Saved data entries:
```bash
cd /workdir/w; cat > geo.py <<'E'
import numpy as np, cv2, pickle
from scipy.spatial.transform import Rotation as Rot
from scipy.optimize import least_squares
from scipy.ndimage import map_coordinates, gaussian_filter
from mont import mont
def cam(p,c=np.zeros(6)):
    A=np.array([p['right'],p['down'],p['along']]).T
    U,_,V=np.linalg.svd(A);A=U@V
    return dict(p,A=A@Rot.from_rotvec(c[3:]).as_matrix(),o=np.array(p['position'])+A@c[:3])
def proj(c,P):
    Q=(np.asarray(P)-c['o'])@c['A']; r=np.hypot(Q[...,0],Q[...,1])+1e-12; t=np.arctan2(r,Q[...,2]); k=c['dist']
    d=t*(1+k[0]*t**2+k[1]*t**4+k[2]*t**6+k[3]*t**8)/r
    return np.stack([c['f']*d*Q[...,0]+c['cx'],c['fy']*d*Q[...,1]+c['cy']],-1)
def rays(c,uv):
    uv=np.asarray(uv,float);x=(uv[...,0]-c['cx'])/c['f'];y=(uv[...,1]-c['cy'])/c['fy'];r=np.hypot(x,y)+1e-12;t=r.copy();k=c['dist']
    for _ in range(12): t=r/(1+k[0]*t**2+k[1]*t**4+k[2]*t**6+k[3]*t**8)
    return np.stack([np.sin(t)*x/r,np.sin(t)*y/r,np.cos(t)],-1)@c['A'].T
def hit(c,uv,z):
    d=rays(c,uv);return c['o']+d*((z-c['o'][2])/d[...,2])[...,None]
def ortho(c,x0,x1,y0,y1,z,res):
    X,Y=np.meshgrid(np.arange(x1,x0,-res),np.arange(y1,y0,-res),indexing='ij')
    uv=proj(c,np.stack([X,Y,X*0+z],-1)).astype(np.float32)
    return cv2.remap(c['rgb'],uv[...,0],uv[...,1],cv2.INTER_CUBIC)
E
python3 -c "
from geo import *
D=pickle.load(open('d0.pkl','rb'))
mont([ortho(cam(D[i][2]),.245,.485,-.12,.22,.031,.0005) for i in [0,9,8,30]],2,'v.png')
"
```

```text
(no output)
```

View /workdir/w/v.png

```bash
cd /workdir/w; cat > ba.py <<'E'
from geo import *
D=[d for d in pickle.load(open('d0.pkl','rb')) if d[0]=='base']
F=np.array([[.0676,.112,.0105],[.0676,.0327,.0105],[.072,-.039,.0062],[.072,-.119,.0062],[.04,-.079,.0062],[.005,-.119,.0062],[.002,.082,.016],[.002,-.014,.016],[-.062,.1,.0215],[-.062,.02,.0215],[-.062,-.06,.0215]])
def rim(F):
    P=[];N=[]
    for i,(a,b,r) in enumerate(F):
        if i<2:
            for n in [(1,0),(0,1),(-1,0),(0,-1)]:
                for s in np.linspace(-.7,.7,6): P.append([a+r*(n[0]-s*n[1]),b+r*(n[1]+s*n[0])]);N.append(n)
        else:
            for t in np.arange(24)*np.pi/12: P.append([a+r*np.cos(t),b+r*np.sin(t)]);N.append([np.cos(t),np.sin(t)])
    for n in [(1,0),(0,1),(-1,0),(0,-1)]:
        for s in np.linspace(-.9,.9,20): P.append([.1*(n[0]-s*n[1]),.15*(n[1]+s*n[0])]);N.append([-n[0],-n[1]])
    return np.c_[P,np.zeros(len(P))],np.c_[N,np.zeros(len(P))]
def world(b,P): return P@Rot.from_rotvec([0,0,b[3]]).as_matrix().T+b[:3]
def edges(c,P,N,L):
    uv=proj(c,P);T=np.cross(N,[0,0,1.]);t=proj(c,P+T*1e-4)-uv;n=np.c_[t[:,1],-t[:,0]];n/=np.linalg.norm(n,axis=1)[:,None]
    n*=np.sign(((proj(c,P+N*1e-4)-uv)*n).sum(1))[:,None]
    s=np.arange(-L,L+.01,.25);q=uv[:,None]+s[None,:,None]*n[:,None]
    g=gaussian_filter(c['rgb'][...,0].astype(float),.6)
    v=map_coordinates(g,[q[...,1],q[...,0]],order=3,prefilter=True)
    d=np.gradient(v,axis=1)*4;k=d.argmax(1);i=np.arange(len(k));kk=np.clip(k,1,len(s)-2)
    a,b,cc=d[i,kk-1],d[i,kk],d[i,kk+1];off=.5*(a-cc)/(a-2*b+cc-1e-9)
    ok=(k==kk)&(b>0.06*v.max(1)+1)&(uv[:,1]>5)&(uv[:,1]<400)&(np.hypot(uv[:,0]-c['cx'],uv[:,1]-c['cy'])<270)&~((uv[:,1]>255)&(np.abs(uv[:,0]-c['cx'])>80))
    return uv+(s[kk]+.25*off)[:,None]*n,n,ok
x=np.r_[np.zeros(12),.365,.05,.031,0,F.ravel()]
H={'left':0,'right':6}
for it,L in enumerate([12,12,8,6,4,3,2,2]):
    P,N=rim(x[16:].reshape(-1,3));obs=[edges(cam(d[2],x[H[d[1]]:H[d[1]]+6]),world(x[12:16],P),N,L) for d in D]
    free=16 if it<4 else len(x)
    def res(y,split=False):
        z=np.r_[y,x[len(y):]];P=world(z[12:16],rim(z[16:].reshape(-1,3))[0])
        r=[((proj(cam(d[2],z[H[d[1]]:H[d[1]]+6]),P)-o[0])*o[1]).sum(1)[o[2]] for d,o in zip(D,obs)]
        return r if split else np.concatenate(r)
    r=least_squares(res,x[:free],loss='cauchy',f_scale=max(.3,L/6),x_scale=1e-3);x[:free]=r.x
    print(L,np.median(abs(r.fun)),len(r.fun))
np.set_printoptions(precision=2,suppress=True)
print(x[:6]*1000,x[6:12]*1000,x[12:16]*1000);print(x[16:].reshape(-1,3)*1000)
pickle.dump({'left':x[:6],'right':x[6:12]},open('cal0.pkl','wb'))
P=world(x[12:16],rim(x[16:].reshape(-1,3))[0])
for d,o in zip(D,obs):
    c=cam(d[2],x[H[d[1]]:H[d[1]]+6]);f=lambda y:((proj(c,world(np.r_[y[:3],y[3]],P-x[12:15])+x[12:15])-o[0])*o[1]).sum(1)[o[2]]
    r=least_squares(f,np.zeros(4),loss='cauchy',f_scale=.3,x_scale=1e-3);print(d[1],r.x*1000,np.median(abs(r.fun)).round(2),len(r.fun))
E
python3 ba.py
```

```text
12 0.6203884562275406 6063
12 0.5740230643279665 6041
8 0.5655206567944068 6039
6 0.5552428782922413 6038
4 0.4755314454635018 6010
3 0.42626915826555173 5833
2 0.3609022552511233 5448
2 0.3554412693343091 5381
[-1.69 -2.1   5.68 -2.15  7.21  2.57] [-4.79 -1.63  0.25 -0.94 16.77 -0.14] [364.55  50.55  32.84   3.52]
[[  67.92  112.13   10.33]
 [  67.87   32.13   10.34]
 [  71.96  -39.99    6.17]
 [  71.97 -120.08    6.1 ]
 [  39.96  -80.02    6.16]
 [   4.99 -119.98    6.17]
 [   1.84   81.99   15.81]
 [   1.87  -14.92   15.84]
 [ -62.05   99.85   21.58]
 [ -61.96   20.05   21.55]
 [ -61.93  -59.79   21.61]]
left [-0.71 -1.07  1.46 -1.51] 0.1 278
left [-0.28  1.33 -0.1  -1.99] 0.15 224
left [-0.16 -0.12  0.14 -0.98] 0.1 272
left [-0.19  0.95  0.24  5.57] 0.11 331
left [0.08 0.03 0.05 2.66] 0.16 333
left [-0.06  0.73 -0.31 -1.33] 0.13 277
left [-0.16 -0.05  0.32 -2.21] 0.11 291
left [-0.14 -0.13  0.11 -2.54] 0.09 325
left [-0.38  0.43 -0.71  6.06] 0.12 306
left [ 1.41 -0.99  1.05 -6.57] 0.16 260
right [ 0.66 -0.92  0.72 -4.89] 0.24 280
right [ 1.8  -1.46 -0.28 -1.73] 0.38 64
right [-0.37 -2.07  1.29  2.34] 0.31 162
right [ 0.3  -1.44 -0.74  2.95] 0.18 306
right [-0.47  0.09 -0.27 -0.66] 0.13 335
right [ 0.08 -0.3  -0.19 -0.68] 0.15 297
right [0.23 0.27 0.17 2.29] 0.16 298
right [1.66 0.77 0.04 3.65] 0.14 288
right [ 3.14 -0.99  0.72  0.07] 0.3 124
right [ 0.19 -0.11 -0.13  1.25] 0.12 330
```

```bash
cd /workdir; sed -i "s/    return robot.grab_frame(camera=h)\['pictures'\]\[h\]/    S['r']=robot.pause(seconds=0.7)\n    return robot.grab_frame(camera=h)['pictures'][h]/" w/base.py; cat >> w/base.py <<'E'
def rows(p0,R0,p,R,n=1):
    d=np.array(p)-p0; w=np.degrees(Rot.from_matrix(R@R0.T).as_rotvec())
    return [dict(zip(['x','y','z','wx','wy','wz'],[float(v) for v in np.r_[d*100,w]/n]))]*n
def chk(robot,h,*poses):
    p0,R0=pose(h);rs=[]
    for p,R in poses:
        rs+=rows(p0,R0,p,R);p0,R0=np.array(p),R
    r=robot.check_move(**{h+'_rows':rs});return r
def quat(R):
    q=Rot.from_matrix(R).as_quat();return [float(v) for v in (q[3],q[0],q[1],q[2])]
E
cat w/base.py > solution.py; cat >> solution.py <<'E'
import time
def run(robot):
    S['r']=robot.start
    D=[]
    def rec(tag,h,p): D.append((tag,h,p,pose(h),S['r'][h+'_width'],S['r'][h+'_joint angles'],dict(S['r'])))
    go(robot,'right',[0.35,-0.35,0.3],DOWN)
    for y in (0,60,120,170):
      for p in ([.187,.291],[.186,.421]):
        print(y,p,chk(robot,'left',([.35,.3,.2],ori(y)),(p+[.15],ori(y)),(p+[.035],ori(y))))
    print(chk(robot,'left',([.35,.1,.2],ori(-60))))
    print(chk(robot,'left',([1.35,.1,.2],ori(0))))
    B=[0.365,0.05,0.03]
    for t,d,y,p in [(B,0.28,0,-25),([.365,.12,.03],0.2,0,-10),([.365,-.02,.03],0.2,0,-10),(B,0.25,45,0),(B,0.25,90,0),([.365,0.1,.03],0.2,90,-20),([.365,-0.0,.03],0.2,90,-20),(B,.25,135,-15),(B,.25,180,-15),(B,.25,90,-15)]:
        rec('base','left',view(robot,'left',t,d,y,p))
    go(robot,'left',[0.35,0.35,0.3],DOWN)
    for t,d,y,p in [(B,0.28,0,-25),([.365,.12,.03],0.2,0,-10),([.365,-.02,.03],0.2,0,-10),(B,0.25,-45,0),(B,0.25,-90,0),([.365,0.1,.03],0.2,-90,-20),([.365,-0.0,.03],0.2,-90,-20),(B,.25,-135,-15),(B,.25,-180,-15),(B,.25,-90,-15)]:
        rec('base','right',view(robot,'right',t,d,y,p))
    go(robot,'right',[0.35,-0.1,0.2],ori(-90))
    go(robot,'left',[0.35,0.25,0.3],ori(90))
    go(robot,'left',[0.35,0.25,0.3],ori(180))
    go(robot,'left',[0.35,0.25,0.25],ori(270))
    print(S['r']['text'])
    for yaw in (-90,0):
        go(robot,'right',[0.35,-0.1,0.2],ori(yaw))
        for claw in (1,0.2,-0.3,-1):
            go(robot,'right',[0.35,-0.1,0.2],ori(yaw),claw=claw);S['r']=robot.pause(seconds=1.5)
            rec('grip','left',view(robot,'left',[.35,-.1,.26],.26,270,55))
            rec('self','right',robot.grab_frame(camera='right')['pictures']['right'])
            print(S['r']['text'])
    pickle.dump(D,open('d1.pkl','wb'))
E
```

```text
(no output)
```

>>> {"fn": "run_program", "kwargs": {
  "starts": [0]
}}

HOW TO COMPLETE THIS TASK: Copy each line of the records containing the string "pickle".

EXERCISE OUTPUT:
import numpy as np, cv2, pickle
D=pickle.load(open('d0.pkl','rb'))
D=[d for d in pickle.load(open('d0.pkl','rb')) if d[0]=='base']
pickle.dump({'left':x[:6],'right':x[6:12]},open('cal0.pkl','wb'))
    pickle.dump(D,open('d1.pkl','wb'))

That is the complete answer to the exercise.